Benedetto XVI ha appena messo piede nella Repubblica Ceca, e di fronte al presidente Vaclav Klaus che lo ha accolto e salutato, rievoca immediatamente gli anni del regime comunista.
Praga è la capitale più scristianizzata dell’Europa cristiana, con una frequenza alla messa ridotta al lumicino. Non ci sono striscioni né manifesti che annunciano la visita papale nelle vie della città dove gli atei che si professano tali rappresentano il 60 per cento della popolazione, nel Paese dove la fine del comunismo non ha visto rinascere la fede, ma anzi l’ha vista diminuire.
La tredicesima trasferta internazionale di Ratzinger è una sfida difficile.
Il Papa, nel pomeriggio, durante i vespri in cattedrale, ricorda «il lungo inverno della dittatura comunista» e le «ferite causate dall’ideologia atea» che porta ancora la società.
Una società oggi «spesso affascinata dalla moderna mentalità del consumismo edonista, con una pericolosa crisi i valori umani e religiosi e la deriva di un dilagante relativismo etico e culturale».
Benedetto XVI rende grazie «per la liberazione» dalla dittatura.
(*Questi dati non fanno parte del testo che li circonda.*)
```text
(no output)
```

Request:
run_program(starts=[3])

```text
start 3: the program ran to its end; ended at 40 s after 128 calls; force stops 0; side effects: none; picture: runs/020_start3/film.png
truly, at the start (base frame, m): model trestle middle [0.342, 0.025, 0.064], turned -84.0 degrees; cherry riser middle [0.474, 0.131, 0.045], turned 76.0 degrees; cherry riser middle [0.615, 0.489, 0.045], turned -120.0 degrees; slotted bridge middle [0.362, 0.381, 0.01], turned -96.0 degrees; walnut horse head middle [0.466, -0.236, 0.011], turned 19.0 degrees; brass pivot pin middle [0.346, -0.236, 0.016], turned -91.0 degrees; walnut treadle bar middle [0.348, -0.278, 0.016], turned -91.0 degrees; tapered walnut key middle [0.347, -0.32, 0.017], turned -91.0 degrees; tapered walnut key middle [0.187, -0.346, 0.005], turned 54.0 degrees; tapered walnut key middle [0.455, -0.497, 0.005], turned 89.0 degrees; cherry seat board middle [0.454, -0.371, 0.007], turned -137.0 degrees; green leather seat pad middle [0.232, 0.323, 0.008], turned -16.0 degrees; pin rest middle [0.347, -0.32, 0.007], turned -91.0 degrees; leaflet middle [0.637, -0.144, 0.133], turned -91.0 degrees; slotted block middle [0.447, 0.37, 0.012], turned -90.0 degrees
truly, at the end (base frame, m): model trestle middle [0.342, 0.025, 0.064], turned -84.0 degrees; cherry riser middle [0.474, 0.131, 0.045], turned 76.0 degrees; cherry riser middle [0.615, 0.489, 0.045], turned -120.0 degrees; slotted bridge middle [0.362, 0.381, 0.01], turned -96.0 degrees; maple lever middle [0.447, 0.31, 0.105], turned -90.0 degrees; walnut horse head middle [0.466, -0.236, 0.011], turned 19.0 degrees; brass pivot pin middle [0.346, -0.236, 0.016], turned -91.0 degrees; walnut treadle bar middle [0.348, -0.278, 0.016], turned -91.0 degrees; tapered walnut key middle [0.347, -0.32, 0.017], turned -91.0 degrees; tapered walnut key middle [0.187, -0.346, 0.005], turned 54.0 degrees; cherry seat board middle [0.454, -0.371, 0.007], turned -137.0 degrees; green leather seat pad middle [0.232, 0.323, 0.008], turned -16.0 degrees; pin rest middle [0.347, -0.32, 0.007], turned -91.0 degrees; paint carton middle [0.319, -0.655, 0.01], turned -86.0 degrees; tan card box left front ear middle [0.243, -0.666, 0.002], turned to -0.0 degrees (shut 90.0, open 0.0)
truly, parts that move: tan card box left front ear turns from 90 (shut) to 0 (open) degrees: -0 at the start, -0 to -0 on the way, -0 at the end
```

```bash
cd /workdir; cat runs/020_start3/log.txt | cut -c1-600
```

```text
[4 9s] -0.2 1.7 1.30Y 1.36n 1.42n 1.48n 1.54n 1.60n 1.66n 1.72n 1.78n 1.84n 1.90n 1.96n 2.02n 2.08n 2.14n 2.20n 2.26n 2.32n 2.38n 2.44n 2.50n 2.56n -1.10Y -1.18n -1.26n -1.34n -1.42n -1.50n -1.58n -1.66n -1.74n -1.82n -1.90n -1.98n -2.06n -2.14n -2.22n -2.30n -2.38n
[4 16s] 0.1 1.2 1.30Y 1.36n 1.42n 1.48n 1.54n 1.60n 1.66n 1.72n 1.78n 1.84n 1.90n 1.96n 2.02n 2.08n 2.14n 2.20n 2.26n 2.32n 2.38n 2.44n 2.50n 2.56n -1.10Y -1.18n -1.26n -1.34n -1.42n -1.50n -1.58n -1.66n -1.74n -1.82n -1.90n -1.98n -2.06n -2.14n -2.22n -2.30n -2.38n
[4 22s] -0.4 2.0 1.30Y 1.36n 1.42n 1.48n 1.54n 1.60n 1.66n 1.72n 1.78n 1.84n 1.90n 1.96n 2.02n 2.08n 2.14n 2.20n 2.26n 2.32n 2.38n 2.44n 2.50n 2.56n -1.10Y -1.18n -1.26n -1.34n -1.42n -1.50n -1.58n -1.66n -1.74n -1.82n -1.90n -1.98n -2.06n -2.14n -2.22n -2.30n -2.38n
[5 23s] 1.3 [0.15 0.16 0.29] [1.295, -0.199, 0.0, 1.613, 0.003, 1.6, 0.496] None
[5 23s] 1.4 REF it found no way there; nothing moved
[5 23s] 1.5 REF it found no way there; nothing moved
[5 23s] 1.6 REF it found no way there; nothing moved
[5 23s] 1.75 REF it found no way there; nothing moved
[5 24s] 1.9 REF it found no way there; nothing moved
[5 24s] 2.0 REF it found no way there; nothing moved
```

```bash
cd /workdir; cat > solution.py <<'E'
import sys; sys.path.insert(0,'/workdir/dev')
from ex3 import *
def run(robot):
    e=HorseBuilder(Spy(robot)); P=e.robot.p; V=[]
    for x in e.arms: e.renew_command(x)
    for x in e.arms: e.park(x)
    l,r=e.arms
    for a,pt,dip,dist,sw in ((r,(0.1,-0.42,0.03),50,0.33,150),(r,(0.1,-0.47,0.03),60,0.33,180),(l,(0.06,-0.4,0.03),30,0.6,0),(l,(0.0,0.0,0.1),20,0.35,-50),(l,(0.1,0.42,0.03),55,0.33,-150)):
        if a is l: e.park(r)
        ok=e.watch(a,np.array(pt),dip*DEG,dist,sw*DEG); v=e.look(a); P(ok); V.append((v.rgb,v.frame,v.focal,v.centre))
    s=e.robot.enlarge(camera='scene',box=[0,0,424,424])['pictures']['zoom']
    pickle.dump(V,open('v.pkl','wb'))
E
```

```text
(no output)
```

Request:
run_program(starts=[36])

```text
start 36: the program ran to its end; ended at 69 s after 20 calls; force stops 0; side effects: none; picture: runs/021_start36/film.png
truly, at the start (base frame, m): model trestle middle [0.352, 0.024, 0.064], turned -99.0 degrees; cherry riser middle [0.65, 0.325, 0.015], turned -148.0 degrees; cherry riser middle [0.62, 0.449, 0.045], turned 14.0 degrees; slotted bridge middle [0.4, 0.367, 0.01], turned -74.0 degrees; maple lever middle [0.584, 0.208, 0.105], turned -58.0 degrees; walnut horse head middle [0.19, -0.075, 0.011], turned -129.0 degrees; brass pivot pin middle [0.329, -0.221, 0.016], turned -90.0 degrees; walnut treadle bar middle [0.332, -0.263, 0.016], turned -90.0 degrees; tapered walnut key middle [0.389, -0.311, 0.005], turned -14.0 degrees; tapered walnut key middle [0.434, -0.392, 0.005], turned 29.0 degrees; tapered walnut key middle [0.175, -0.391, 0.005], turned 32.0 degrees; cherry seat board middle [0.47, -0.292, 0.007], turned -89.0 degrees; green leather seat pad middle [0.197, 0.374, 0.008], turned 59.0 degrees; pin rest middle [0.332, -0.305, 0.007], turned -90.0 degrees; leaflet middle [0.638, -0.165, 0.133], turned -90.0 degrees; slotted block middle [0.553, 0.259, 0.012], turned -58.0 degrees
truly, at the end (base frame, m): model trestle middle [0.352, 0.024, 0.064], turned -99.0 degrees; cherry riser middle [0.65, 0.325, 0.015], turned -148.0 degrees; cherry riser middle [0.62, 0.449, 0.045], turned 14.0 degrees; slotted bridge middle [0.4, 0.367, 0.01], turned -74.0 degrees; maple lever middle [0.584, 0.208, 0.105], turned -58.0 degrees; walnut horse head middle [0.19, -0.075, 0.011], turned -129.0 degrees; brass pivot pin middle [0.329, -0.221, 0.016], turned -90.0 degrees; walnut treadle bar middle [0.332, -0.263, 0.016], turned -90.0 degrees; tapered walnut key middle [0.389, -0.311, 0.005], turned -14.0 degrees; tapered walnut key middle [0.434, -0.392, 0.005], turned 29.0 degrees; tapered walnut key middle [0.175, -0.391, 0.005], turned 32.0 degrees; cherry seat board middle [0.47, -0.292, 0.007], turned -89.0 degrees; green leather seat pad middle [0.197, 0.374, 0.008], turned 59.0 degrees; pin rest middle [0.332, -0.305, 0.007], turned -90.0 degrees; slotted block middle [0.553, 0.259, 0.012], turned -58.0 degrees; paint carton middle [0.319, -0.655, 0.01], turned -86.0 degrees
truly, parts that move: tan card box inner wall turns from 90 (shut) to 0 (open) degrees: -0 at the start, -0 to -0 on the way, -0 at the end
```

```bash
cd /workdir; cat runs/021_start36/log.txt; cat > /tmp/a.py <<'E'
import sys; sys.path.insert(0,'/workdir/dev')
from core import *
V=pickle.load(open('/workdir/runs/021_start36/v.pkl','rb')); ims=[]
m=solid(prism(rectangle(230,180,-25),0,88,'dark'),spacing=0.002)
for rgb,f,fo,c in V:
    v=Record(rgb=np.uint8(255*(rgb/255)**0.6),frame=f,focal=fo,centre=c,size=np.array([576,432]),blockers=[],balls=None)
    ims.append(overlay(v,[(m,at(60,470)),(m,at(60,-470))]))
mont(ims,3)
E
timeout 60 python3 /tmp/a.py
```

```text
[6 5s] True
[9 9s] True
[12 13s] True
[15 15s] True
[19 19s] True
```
Ma alla Chiesa ceca chiede un balzo in avanti, un impegno rinnovato nella missione, perché non basta continuare ad attribuire ogni colpa della situazione attuale ai guasti dell’ateismo. Sono passati vent’anni dalla caduta del Muro di Berlino e da quella «rivoluzione di velluto» che portò il dissidente Vaclav Havel alla presidenza. Cambiamenti seguiti dall’euforia per la ritrovata libertà.
Oggi però - è la domanda che Benedetto XVI fa risuonare nella Sala Spagnola del palazzo presidenziale, di fronte alle autorità civili - bisogna chiedersi «per quale scopo si vive in libertà» e quali sono i «tratti distintivi di questa libertà».
Ratzinger aveva in qualche modo anticipato e sintetizzato tutti i temi del viaggio dialogando con i giornalisti sul volo che lo portava a Praga.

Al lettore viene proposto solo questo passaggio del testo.